I venti alisei erano così selvaggi quella sera, che al porto fluviale feci fatica a convincere mia madre a imbarcarsi. Non gliene mancava motivo. Le lance erano imitazioni ridotte dei battelli a vapore di New Orleans, ma con motori a benzina che comunicavano un tremito da brutta febbre a tutto quanto si trovava a bordo. C’era una sala con ganci per attaccare le amache a diversi livelli, e scanni di legno su cui ognuno si sistemava a gomitate come gli riusciva con i suoi bagagli eccessivi, fagotti di merci, gabbie di galline e persino maiali vivi. Le cabine erano poche e soffocanti, con due brande da campo, quasi sempre occupate da bagasce della mala morte che prestavano servizi di emergenza durante il viaggio. Poiché all’ultimo momento non ne trovammo una libera, né avevamo con noi le amache, mia madre e io occupammo d’assalto due seggiole di ferro del corridoio centrale e lì ci preparammo a passare la notte.
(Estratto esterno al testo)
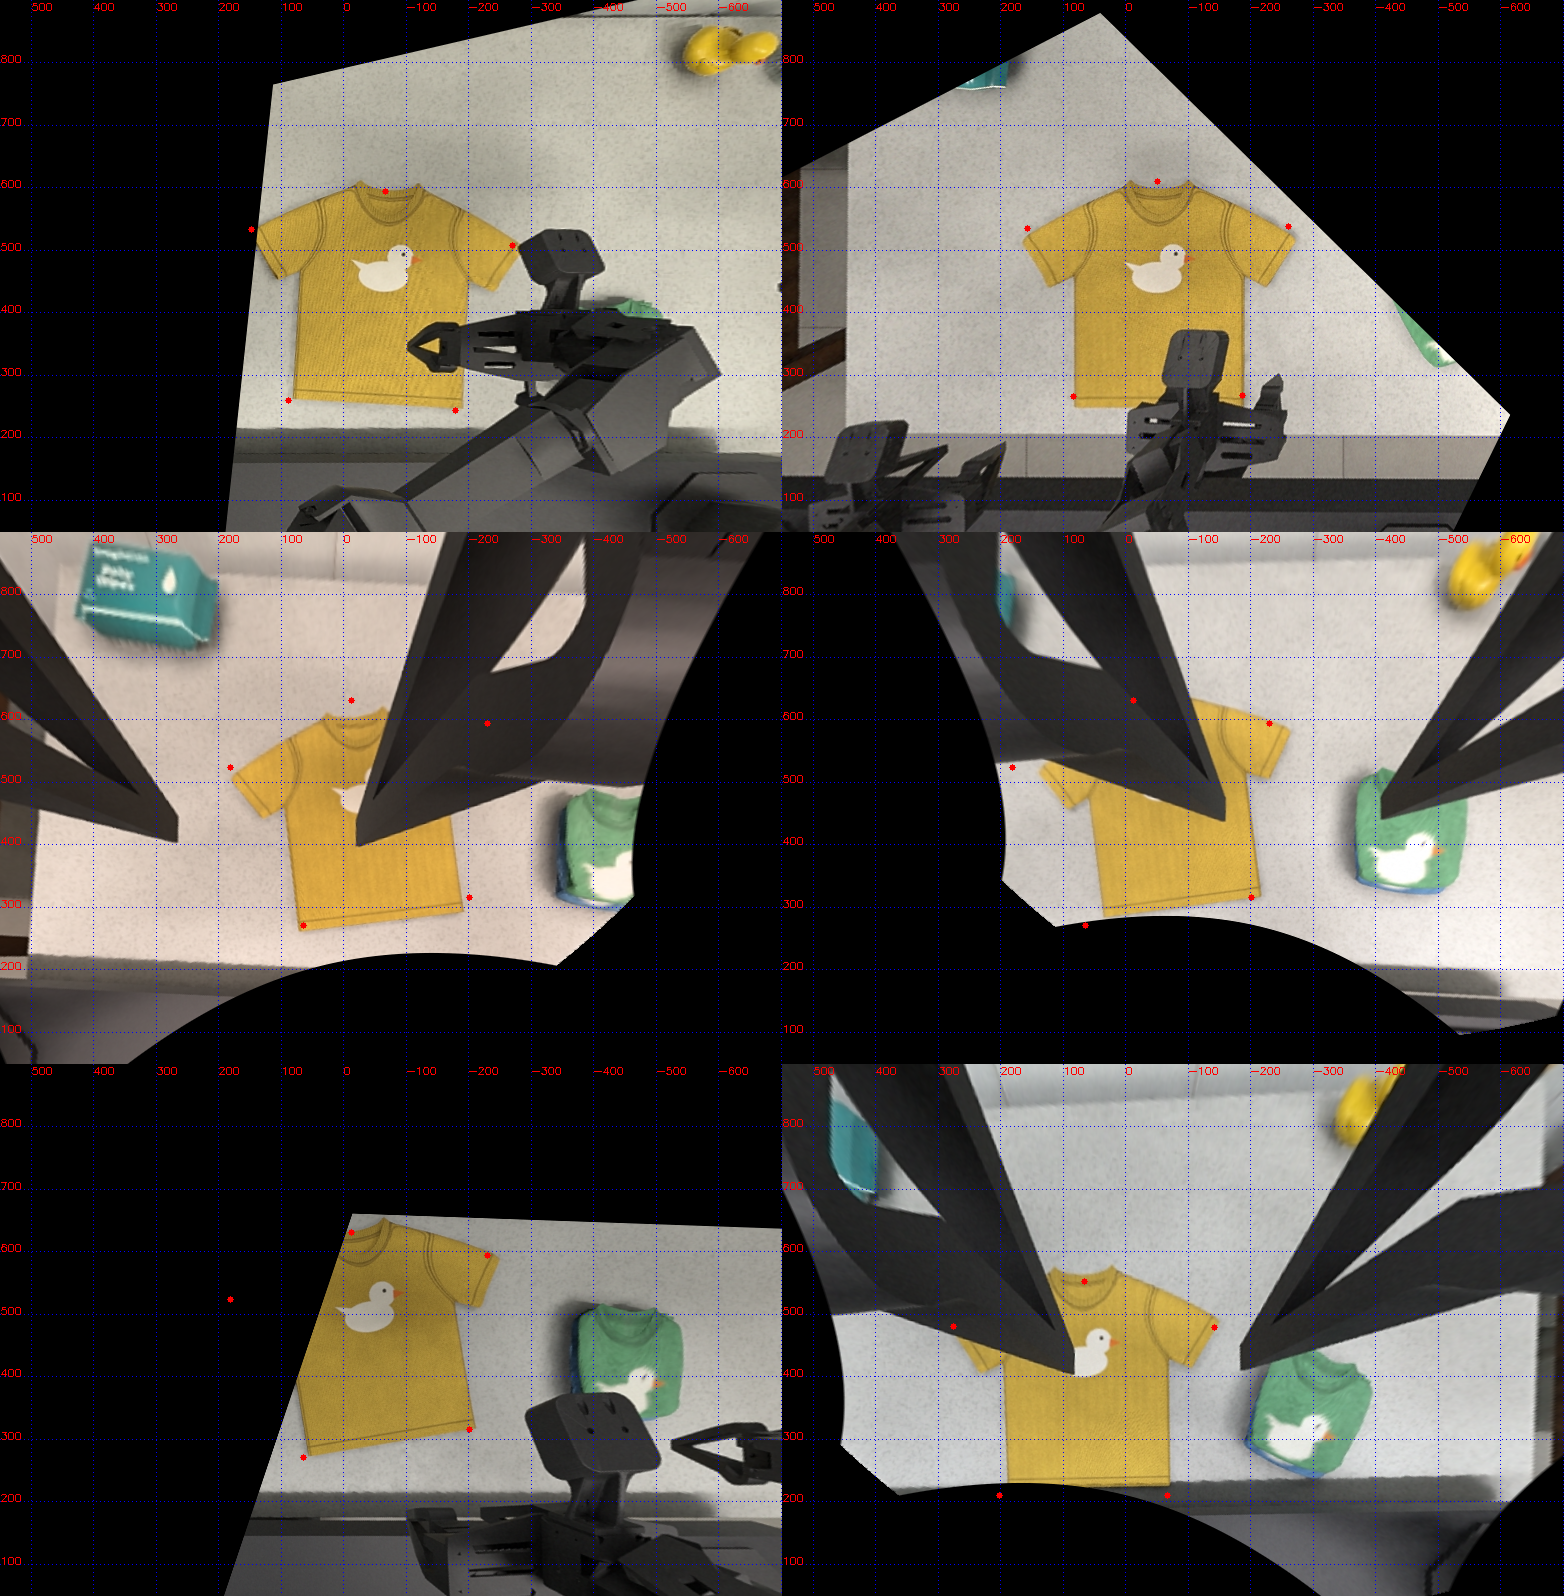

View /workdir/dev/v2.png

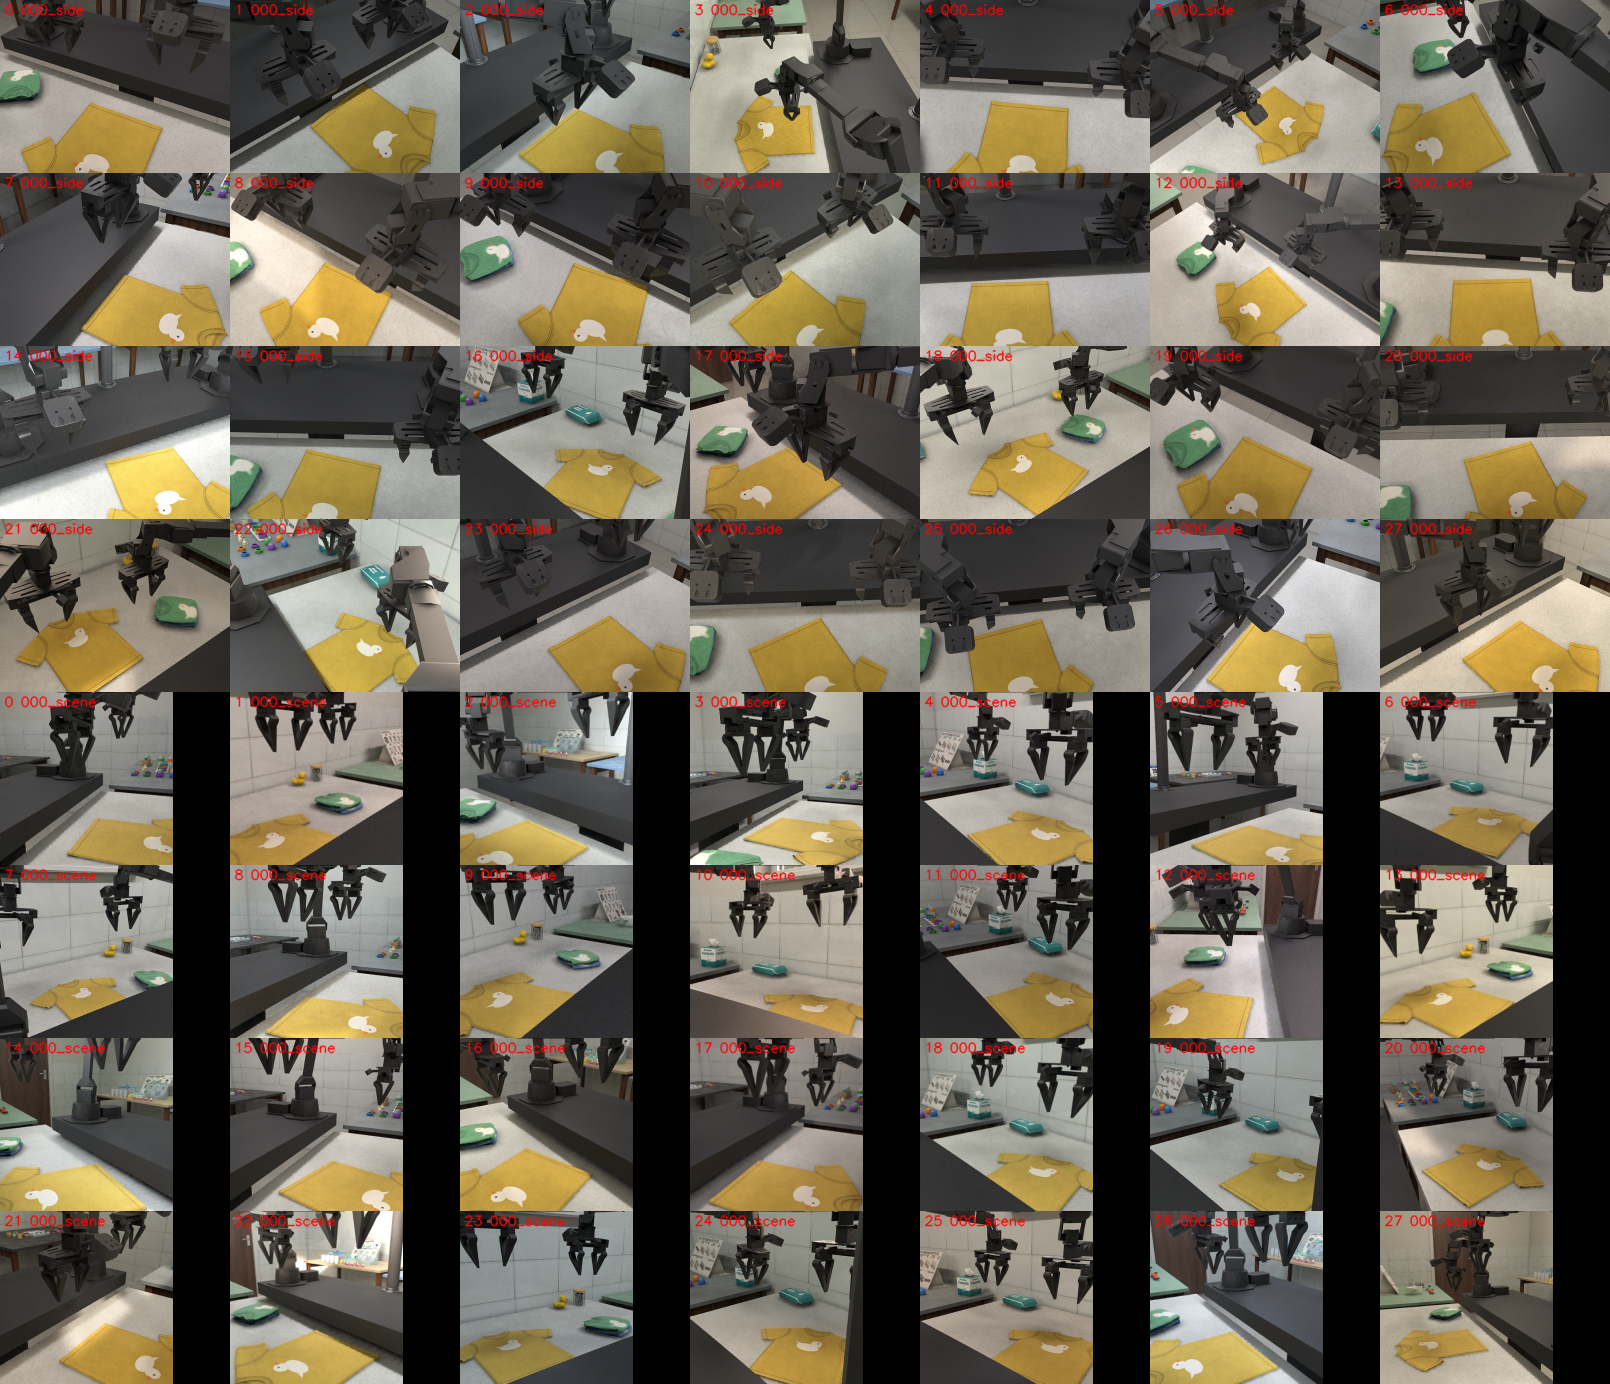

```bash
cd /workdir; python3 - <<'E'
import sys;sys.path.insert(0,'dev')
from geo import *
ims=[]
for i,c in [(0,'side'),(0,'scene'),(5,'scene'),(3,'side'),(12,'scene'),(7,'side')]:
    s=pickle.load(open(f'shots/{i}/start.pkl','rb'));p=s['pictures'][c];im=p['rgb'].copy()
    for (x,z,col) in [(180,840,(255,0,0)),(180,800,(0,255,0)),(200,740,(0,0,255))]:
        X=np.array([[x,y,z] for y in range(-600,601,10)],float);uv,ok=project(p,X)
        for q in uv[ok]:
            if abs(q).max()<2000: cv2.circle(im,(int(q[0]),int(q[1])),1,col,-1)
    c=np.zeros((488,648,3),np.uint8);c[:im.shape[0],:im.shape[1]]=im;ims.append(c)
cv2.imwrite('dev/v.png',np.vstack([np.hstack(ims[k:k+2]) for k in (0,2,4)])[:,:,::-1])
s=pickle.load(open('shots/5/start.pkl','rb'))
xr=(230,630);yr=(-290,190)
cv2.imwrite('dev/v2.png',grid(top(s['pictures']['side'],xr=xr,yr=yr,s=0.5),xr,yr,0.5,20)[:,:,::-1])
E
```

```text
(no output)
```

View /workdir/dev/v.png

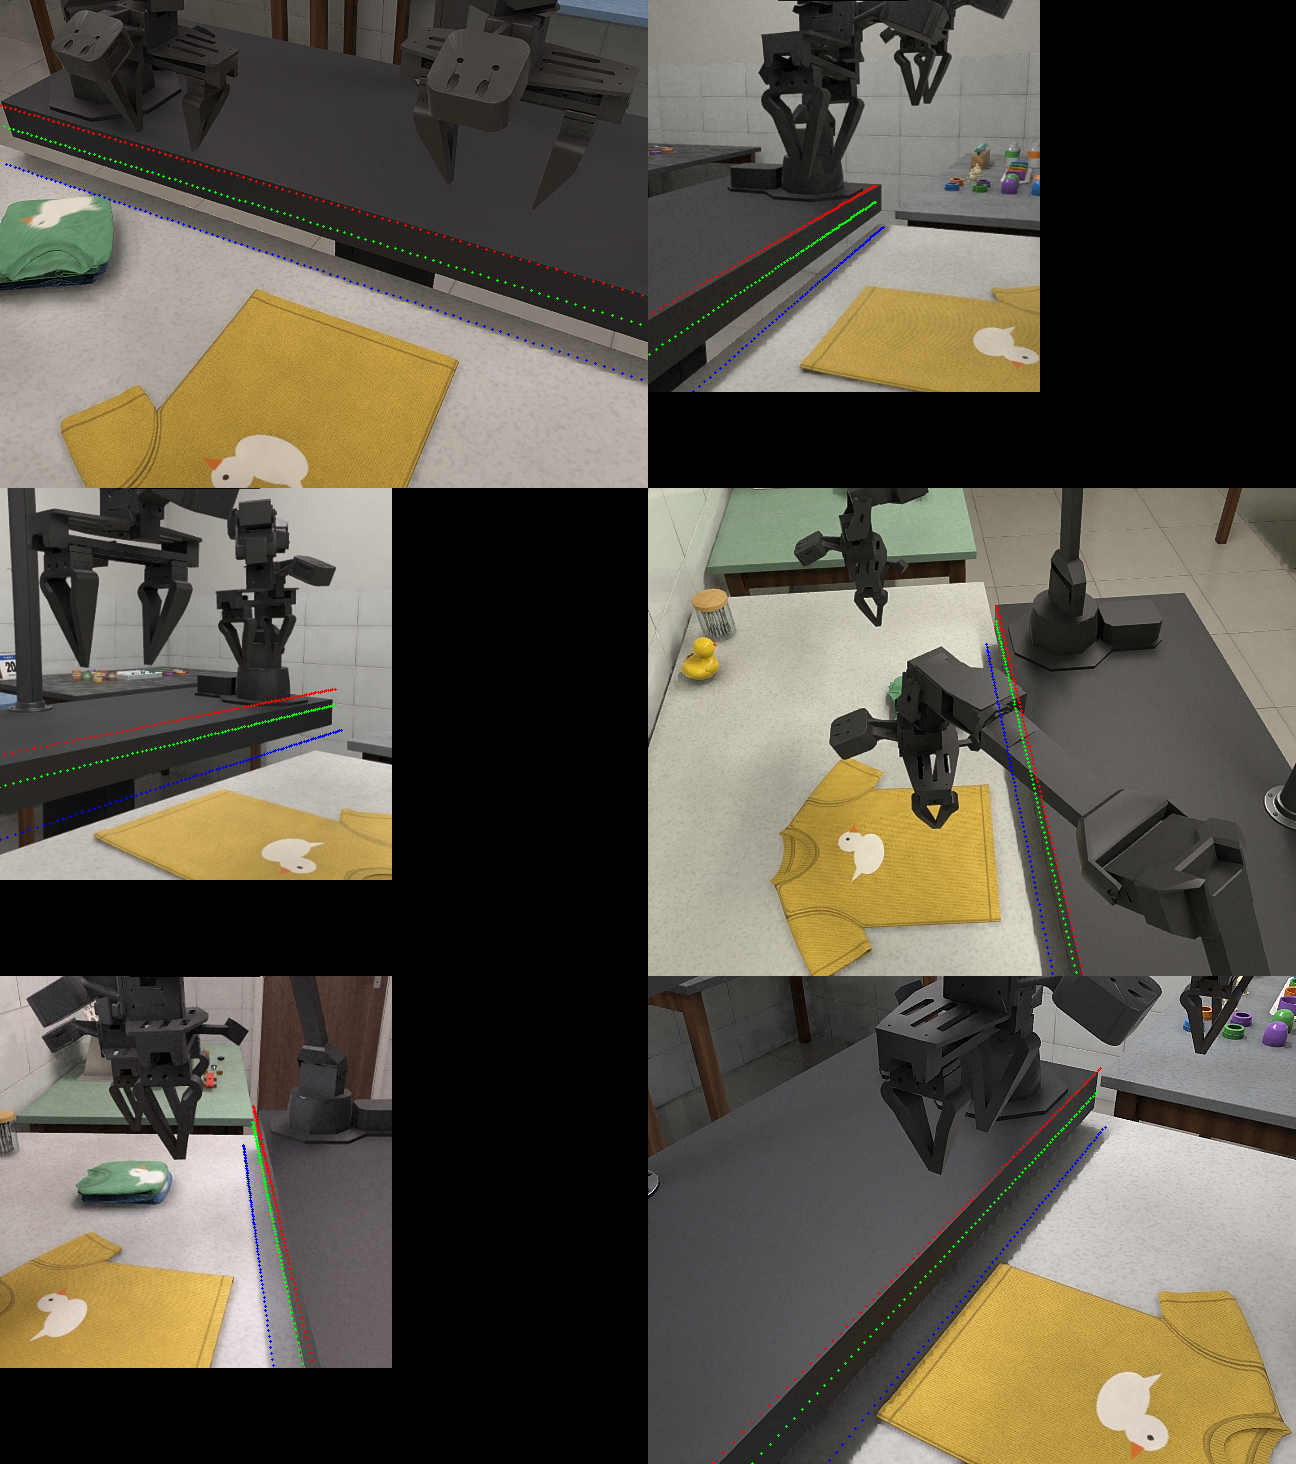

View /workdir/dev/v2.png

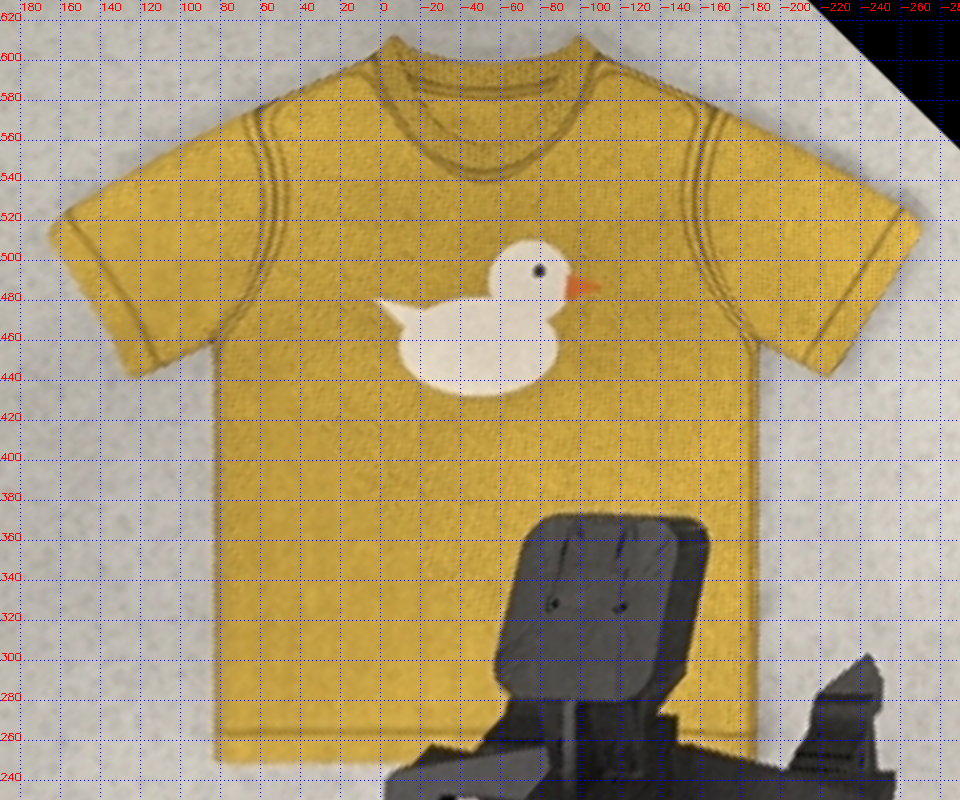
Proprio come lei temeva, la tempesta flagellò l’impavida imbarcazione mentre percorrevamo il fiume Magdalena, che a così breve distanza dal suo estuario ha un’indole oceanica. Al porto io avevo comprato una buona provvista di sigarette fra le più economiche, di tabacco nero e con una carta che le mancava poco per essere straccia, e cominciai a fumare alla mia maniera di allora, accendendo l’una con il mozzicone dell’altra, mentre rileggevo Luce d’agosto, di William Faulkner, che in quel periodo era il più fedele dei miei demoni tutelari. Mia madre si aggrappò al suo rosario come a un argano capace di disincagliare un trattore o di reggere un aereo nell’aria, e secondo la sua consuetudine non chiese nulla per sé, ma solo prosperità e lunga vita per i suoi undici orfani. Le sue preghiere dovettero arrivare dov’era il caso, perché la pioggia si fece docile quando entrammo nel canale e la brezza spirò appena per allontanare le zanzare. Mia madre ripose allora il rosario e per un bel pezzo osservò in silenzio il fragore della vita che trascorreva intorno a noi.
Era nata in una casa modesta, ma crebbe nello splendore effimero della compagnia bananiera, di cui le rimase almeno una buona educazione da bambina ricca al Collegio della Presentazione della Santissima Vergine, a Santa Marta. Durante le vacanze di Natale ricamava sul tombolo con le sue amiche, suonava il clavicordio alle feste di beneficenza e partecipava con una zia guardiana ai balli più depurati della timorata aristocrazia locale, ma nessuno aveva mai saputo che avesse un fidanzato quando si sposò contro la volontà dei genitori con il telegrafista del paese. Le sue virtù più note fin d’allora erano il senso dell’umorismo e la salute di ferro che le insidie dell’avversità non sarebbero riuscite a vincere nella sua lunga vita. Ma quella più sorprendente, e già allora la meno sospettabile, era il talento squisito con cui riusciva a nascondere la tremenda forza del suo carattere: un Leone perfetto. Le era stato così possibile instaurare un potere matriarcale il cui dominio si estendeva fino ai parenti più remoti nei luoghi meno immaginabili, come un sistema planetario di cui lei disponeva dalla sua cucina, con voce tenue e senza quasi batter ciglio, mentre faceva bollire la marmitta dei fagioli.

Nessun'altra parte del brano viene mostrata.